Le syndicat algérien des laboratoires d’analyses médicales (SALAM) affirme suivre avec intérêt et inquiétude l’évolution que connait la situation de la profession au sein de la wilaya de Djelfa. Il lance un appel aux hautes autorités du pays pour mettre fin à cette situation.
«Dans cette wilaya comme dans les autres wilayas du pays, l’exercice illégal de la biologie médicale par des structures non habilitées et non agrées par les autorités sanitaires est pratique courante», dénonce le syndicat SALAM avant de de signaler que des «Centres de soins, officines pharmaceutiques, cabinets médicaux et cliniques sous diverses formes sont des lieux d’exercice illégal de l’activité d’analyses médicales».

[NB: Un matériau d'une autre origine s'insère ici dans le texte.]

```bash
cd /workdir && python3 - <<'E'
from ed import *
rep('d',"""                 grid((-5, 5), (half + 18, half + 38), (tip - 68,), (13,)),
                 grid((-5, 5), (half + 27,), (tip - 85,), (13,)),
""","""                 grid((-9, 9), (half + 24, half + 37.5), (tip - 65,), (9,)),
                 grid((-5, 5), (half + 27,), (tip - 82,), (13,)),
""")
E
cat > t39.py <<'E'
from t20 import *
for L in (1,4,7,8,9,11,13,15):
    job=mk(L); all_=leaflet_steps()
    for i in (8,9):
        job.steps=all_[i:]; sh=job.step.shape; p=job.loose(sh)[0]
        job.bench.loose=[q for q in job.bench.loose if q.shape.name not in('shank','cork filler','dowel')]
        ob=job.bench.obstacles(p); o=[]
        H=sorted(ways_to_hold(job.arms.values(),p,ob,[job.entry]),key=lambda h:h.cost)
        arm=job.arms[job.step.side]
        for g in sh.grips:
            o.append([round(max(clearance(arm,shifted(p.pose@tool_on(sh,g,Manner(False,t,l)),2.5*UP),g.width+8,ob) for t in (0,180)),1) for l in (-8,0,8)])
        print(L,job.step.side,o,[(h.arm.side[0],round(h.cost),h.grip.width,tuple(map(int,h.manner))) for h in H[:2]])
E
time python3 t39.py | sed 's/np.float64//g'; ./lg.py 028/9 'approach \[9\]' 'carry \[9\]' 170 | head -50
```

Il s‘agit une activité règlementée, précise le syndicat, soumise à agrément et conditionnée par la possession de compétences spécialisées sanctionnées par l’obtention d’un diplôme d’études médicales spécialisées d’ans l’une des spécialités biologiques suivantes : Biologie médicale, Biochimie, Hémobiologie, Microbiologie, Immunologie et Parasitologie.
Le syndicat SALAM a tenu à rappeler également que les biologistes médicaux ont usé «des moyens et recours légaux» afin d’alerter les autorités sur «les dépassements graves et surtout sur la mise en danger de la santé des citoyens, en raison des dépassements graves constatés dans cette wilaya».
Saluant le courage des autorités sanitaires de la wilaya pour avoir fermé «Les laboratoires clandestins installés au sein des officines pharmaceutiques en application de l’instruction N°2 MSPRH/DGSSR/DSSP/MDSP du 04 Avril 2021», le syndicat SALAM que des confrères et les autorités locales «subissent de pressions énormes en guise de représailles».
“Certaines parties n’hésitent pas à recourir à la menace» et d’appeler à la sagesse de «nos confrères pharmaciens et nous les invitons à faire preuve de discernement, l’officine est un espace de santé assurant des missions importantes au sein de notre système de santé, principalement la dispensation de produits pharmaceutiques et l’exécution de préparations.»
1300 laboratoires privés en exercice
Rappelant les dispositions règlementaires notamment la loi sanitaire de 2018, le syndicat des biologistes signale que le pharmacien d’officine était autorisé à effectuer uniquement cinq analyses médicales simples, en particulier dans les régions éloignées, qui ne disposent pas d’un laboratoire d’analyses médicales. Ce n’est plus le cas dans les loi actuelles et «l’Algérie nouvelle de 2023 n’est plus à ce stade», note SALAM.
Il signale qu’environ 1300 laboratoires privés et au moins autant de laboratoires dans le secteur publique à même d’offrir à la population des actes de biologie médicale de qualité, sont en activité.
SALAM fait un autre rappel à Monsieur le président du conseil de l’ordre des pharmaciens en lui signifiant qu’ : «au sein de l’ordre qu’il préside sont inscrits les pharmaciens biologistes médicaux en tant que catégorie à part entière qui reconnait leur qualification. Les pharmaciens d’officine y sont inscrits en tant qu’officinaux uniquement».
«Le conseil de l’ordre aurait dû non seulement être le garant de l’application des lois de la république mais aussi leur instigateur», a ajouté la même source et d’exhorter «les hautes instances du pays à intervenir afin de mettre fin à cette situation avant que les choses ne s’enveniment dans la wilaya de Djelfa mais aussi pour que cesses les situations de non droit dans les autres wilayas et surtout pour arrêter les dépassements et l’excès de zèle de certains responsables.»